If some of your back-end QA team work in Python or .NET, you have to maintain two automation ecosystems and incompatible test styles.
Minimal Parameterization
You get some reusability and practically zero governance. Playwright’s AI, however, does not come packaged with versioning, coverage tracking, impact analysis, smart grouping, dependency management, and other features integral to enterprise test automation.
In regular world parlance, it’s like assembling IKEA furniture without the little bag of screws.
How TestWheel Closes Gaps in Playwright Testing
Playwright is a great engine, but it becomes a problem when teams try to turn it into a full QA platform. This is where an AI-powered tool like TestWheel can do the heavy lifting around scale, maintenance, and visibility. You don’t even have to abandon your current test automation efforts.
AI Self-Healing for UI tests
This AI-powered, no-code platform can automate tests for web, APIs, mobile apps, and performance/load from a single place. It offers self-healing locators that automatically adapt when the UI changes, reducing the locator-maintenance grind.
Instead of chasing broken selectors, testers can focus on expanding coverage and refining scenarios, particularly across non-UI layers.

Plain English AI Test Authoring
You can write test cases in plain English, with natural language prompts and templates. The AI assistant turns them into runnable automated tests.
TestWheel AI can also generate WebDriver-style scripts in Java, Python, or JavaScript, including setup, actions, and assertions. Non-coders can describe behavior, and engineers still get proper code they can review, version, and extend. No need to maintain every new Playwright spec file.
Agentic AI Software Testing
TestWheel offers unified AI-enhanced runtime sequences with versioned runs and a policy engine dictating whether AI suggestions are auto-applied or held for human review. The platform keeps audit trails, automates routine fixes, and runs high-impact changes only after approval.
TestWheel’s AI participates across the ongoing lifecycle: stabilizing locators, learning from previous runs, and keeping large suites with minimal automation debt.

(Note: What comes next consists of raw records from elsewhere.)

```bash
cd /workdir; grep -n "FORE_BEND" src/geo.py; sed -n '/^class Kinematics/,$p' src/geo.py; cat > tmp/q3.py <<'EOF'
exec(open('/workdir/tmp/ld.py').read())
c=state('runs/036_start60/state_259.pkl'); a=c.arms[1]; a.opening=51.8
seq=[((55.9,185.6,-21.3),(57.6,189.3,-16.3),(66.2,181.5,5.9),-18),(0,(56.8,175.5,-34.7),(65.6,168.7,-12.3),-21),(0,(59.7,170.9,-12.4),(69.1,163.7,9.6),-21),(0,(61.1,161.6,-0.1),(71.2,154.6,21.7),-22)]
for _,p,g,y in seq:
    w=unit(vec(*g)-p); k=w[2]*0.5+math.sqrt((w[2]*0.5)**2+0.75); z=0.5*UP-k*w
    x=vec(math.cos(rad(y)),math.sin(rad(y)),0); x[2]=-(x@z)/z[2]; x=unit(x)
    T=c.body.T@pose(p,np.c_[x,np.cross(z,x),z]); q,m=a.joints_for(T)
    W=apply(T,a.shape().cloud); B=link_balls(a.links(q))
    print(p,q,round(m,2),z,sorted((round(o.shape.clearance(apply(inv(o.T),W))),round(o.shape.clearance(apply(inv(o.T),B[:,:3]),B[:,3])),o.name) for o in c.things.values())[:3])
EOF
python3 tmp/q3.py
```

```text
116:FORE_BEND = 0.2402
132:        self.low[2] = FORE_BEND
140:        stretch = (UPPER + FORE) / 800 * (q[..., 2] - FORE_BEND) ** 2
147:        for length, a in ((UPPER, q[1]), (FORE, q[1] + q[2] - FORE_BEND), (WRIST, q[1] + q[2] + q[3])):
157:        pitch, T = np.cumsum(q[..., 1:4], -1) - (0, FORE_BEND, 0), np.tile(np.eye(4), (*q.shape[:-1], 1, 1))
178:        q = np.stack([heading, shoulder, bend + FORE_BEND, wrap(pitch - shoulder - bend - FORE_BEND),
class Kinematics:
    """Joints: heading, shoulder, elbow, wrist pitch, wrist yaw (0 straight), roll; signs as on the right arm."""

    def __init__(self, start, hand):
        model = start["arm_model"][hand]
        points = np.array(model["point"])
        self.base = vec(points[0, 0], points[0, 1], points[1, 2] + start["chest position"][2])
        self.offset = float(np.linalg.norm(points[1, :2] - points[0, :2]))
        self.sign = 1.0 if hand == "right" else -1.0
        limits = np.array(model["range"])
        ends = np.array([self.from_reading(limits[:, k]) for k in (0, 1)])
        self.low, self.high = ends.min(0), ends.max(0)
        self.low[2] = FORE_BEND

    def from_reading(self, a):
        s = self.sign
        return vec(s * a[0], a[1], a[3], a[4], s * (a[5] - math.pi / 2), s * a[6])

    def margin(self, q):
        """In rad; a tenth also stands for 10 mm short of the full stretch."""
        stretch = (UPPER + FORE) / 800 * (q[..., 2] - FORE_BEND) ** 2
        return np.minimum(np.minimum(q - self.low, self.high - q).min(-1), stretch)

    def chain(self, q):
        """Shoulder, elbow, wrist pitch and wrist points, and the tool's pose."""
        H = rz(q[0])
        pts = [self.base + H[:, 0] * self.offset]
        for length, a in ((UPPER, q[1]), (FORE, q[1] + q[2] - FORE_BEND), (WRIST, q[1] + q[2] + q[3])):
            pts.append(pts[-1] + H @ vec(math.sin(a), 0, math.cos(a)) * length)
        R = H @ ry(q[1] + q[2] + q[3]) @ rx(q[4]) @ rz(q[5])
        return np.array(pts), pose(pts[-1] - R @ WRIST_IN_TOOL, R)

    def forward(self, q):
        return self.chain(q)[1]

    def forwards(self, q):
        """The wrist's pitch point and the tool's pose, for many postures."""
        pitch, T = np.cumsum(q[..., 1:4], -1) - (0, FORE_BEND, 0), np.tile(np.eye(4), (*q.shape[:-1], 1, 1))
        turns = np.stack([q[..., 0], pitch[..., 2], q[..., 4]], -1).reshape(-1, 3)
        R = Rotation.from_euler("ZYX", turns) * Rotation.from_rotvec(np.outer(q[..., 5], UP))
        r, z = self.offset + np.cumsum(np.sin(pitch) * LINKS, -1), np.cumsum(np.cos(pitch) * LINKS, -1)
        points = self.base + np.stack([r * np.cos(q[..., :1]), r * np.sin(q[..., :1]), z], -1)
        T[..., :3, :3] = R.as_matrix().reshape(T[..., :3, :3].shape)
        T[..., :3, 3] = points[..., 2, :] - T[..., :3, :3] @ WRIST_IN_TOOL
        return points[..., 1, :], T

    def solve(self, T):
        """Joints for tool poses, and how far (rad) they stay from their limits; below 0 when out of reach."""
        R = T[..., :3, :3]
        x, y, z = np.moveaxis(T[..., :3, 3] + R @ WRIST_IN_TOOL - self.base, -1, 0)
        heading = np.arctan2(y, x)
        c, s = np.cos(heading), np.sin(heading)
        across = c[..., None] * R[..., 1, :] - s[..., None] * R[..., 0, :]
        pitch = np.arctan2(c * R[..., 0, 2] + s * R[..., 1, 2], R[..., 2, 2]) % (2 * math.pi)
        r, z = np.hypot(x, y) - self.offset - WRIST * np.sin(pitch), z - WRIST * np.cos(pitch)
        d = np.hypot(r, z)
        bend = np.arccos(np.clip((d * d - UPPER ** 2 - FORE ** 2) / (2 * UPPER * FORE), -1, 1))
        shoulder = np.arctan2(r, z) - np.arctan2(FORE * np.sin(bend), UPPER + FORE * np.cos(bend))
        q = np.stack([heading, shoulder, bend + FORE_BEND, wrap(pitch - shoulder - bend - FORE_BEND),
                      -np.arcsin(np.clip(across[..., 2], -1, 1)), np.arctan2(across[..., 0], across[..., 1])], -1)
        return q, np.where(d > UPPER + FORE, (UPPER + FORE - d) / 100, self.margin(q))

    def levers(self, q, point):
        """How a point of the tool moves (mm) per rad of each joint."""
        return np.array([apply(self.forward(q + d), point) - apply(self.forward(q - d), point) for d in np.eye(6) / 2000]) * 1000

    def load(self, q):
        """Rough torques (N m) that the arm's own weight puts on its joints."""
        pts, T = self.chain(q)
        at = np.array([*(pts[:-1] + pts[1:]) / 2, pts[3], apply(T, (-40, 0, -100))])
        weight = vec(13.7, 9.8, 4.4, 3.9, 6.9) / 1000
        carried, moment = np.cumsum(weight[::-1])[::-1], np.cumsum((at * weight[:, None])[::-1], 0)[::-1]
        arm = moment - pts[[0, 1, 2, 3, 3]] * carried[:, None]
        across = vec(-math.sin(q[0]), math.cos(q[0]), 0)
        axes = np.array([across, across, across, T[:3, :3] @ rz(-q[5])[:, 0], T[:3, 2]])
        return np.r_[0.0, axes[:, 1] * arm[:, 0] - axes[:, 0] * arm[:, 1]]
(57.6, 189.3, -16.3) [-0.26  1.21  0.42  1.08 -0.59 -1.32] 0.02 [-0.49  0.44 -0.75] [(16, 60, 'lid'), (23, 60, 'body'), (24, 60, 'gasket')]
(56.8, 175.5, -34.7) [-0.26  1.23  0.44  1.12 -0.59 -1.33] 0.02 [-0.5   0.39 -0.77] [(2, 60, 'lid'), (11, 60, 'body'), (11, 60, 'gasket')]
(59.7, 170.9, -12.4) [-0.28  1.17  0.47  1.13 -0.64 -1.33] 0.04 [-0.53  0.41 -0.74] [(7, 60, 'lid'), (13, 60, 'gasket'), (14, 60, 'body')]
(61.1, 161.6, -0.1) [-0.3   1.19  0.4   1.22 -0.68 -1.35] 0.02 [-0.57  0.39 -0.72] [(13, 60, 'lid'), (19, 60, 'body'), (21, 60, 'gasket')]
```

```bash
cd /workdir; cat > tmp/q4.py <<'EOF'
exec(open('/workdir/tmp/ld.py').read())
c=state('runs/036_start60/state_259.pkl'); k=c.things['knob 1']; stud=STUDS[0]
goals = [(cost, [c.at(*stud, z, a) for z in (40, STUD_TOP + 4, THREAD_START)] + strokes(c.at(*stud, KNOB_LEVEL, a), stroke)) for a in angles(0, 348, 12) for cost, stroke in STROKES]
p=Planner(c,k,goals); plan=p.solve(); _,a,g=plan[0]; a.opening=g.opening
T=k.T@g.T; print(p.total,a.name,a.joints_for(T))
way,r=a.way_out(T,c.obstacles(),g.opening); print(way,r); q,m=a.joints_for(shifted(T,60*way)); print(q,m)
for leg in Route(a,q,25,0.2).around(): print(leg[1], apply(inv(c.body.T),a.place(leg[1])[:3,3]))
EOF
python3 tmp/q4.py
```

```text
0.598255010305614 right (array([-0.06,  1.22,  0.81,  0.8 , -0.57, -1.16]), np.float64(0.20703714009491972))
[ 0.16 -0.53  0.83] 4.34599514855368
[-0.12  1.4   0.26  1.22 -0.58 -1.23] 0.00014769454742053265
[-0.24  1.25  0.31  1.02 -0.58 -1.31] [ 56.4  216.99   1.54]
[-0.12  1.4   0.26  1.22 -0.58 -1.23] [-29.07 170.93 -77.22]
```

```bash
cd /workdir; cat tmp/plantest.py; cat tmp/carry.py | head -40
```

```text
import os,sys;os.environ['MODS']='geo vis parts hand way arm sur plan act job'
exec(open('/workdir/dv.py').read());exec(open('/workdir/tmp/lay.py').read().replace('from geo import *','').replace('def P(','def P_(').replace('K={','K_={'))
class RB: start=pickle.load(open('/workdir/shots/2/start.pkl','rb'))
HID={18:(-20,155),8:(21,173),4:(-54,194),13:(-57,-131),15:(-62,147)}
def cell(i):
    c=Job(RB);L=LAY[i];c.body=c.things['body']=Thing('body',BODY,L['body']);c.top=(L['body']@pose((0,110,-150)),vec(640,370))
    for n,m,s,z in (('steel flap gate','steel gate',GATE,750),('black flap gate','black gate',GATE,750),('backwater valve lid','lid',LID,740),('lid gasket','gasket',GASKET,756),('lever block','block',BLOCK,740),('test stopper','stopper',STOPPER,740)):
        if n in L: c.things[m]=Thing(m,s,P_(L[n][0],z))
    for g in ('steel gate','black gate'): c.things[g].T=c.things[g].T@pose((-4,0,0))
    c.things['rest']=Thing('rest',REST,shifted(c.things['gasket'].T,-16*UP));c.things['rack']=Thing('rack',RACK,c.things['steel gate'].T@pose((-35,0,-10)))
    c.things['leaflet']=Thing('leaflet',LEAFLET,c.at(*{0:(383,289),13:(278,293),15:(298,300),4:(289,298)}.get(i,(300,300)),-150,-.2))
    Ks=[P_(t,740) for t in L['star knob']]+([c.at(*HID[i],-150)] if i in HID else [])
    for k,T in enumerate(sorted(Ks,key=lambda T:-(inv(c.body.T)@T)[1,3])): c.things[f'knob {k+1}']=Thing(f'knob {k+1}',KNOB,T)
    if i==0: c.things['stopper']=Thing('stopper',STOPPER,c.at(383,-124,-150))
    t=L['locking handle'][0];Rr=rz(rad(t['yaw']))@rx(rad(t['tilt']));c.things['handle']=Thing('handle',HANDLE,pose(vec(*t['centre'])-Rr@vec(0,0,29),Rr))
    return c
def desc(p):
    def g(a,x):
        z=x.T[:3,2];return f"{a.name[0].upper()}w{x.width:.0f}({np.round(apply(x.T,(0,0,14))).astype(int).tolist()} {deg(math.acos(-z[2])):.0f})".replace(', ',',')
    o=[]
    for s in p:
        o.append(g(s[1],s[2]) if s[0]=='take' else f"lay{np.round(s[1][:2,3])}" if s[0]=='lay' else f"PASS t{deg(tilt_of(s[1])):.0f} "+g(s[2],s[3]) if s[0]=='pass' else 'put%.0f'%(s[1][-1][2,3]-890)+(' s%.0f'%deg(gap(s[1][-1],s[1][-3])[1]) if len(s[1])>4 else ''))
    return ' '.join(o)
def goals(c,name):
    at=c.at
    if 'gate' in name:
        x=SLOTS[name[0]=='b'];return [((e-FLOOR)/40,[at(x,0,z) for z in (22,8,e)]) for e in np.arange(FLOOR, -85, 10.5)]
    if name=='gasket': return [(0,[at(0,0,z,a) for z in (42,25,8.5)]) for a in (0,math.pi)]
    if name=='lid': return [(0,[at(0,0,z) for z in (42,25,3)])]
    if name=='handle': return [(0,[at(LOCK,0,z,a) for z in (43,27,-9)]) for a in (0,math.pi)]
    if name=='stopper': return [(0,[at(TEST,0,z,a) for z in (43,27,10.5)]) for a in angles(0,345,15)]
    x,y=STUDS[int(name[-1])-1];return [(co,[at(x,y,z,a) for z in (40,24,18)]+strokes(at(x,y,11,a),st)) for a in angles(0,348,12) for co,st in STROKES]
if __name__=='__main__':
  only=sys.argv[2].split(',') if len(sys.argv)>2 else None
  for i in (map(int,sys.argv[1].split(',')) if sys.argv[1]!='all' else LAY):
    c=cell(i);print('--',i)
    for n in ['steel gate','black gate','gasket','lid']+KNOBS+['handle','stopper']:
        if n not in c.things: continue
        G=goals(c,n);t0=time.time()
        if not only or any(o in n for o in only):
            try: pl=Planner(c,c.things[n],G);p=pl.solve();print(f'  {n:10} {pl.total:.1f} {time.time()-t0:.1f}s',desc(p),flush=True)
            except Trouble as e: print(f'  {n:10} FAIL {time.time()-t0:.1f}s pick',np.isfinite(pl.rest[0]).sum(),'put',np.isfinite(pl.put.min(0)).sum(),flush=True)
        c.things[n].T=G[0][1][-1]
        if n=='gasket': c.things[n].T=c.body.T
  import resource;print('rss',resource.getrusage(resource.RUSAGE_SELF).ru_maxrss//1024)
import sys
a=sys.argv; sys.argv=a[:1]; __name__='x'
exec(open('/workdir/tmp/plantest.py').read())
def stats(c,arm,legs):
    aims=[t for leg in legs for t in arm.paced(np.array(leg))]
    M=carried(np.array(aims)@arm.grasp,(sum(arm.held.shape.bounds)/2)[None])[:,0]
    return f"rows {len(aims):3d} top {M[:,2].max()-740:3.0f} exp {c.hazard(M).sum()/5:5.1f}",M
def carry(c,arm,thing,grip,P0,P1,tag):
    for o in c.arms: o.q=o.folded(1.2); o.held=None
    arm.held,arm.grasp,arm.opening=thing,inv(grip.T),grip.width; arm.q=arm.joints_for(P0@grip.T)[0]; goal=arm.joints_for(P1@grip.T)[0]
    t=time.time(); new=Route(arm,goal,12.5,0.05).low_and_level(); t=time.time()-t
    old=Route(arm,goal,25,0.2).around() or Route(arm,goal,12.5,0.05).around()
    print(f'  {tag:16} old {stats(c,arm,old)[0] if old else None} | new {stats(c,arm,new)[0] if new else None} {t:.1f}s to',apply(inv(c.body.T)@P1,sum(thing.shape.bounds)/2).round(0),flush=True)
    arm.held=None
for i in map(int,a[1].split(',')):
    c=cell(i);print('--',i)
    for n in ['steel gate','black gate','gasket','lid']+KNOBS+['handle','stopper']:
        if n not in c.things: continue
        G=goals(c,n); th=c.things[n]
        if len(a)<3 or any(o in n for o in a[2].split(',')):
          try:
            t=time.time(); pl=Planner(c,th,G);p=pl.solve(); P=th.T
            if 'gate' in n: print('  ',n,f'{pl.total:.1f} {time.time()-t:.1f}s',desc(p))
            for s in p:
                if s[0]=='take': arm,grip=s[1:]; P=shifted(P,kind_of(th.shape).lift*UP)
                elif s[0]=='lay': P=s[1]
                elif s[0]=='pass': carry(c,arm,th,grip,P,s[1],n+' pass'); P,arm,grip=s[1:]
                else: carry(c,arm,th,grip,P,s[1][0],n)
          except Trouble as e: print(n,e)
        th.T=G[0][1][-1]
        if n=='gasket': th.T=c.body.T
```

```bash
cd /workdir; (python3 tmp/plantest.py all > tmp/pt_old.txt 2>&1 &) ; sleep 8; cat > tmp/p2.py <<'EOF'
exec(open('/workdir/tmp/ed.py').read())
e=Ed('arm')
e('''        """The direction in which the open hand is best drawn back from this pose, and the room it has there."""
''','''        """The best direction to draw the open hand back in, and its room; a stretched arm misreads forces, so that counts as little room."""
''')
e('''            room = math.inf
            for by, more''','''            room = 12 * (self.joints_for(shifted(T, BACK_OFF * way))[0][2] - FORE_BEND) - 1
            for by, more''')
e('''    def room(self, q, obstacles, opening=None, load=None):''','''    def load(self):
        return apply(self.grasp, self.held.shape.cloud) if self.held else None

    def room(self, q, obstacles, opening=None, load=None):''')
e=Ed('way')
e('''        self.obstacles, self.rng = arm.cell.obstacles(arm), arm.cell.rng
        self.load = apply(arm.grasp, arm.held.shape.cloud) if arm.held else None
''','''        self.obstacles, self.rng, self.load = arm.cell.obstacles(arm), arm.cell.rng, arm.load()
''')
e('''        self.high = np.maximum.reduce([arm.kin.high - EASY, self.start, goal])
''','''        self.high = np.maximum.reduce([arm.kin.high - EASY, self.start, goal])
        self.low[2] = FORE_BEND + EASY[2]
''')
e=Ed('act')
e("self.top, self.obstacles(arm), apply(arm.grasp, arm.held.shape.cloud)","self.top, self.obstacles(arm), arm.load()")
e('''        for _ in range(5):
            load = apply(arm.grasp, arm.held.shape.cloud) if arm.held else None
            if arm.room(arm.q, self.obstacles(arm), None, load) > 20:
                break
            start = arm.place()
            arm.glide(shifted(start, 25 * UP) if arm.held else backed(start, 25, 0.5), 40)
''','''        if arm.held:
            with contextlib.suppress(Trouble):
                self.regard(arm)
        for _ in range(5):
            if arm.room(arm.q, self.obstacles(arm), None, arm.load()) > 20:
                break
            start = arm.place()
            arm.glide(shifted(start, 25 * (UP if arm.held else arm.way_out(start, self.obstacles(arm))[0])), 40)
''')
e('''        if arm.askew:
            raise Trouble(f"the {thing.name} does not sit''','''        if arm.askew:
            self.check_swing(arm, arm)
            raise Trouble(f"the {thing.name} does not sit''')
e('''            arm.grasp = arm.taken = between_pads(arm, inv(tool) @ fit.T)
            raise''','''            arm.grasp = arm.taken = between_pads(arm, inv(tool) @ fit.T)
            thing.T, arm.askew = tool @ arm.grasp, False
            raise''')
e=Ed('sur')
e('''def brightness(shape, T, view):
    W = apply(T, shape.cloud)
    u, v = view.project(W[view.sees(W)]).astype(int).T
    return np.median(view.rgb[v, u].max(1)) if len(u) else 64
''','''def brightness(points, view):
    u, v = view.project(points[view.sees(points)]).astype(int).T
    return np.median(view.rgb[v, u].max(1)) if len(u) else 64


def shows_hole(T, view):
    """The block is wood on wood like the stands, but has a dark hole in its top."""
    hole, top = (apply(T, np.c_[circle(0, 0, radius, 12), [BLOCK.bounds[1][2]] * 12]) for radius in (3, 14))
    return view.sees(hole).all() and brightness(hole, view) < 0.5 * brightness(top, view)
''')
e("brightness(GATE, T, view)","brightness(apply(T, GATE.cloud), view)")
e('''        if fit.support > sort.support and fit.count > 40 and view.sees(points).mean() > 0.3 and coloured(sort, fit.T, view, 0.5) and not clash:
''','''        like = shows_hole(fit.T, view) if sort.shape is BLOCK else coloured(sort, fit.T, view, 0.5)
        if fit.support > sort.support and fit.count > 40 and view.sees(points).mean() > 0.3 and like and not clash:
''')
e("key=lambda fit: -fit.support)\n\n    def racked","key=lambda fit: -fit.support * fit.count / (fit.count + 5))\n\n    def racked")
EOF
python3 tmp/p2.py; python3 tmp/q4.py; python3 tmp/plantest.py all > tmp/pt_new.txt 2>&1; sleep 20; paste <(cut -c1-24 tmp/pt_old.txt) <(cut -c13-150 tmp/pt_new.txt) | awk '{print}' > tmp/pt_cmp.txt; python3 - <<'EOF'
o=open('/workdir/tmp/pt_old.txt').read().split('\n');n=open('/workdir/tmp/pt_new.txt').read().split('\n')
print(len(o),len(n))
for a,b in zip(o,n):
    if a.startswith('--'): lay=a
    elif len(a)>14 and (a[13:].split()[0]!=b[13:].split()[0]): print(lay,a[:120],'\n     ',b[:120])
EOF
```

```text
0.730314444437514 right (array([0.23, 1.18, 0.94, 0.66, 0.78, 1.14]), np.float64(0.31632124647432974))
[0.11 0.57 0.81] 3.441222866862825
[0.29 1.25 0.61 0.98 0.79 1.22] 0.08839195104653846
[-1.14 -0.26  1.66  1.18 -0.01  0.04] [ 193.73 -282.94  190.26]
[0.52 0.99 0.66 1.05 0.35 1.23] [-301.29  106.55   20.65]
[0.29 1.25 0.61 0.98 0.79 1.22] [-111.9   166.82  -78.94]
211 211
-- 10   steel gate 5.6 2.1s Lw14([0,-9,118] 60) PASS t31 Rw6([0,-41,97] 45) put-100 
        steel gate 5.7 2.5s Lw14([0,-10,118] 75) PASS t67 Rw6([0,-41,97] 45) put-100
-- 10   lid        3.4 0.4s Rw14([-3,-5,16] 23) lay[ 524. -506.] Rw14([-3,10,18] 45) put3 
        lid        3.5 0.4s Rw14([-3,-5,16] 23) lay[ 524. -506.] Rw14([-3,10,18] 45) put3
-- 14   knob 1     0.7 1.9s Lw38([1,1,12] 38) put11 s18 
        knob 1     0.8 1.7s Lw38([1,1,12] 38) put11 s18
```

Unified Dashboards and Analytics
Playwright projects usually scatter results across repos and CI logs. TestWheel carries in-built QA dashboards, centralized test strategy management, real-time reporting/analytics, and robust CI/CD integration. The AI architecture also focuses on capturing traces, logs, screenshots, and timings. QAs can get a more complete picture of:
- how tests are automating across web, API, mobile, and performance.
- the app areas that are flaky vs genuinely risky.
- possible areas to dedicate new test efforts.
To summarize, testers no longer have to hand-roll dashboards on top of managing test results. TestWheel offers a single, AI-aware view of software quality status.
Everything Playwright Gives You + Way More + Codeless with TestWheel
Playwright automation testing is fast, modern, and perfectly fine when your test suites are not in the thousands. But as your app expands and test responsibilities shift, your team will notice the lack of orchestration, governance, and guardrails to keep large-scale test automation from breaking under its own bloat.
TestWheel, enhanced with Agentic AI, is designed to amplify the benefits of Playwright testing, not replace it. It layers open-source automation with intelligence, adaptability, and visibility needed by modern QA teams.
It makes automation accessible to people who understand the product deeply, even if they don’t understand TypeScript deeply. Tests evolve with your application instead of becoming obsolete anytime the UI team updates a component library.
If your Playwright setup is starting to feel like it’s suffocating under bash scripts, dashboards, and late-night locator fixes, TestWheel could be the way ahead.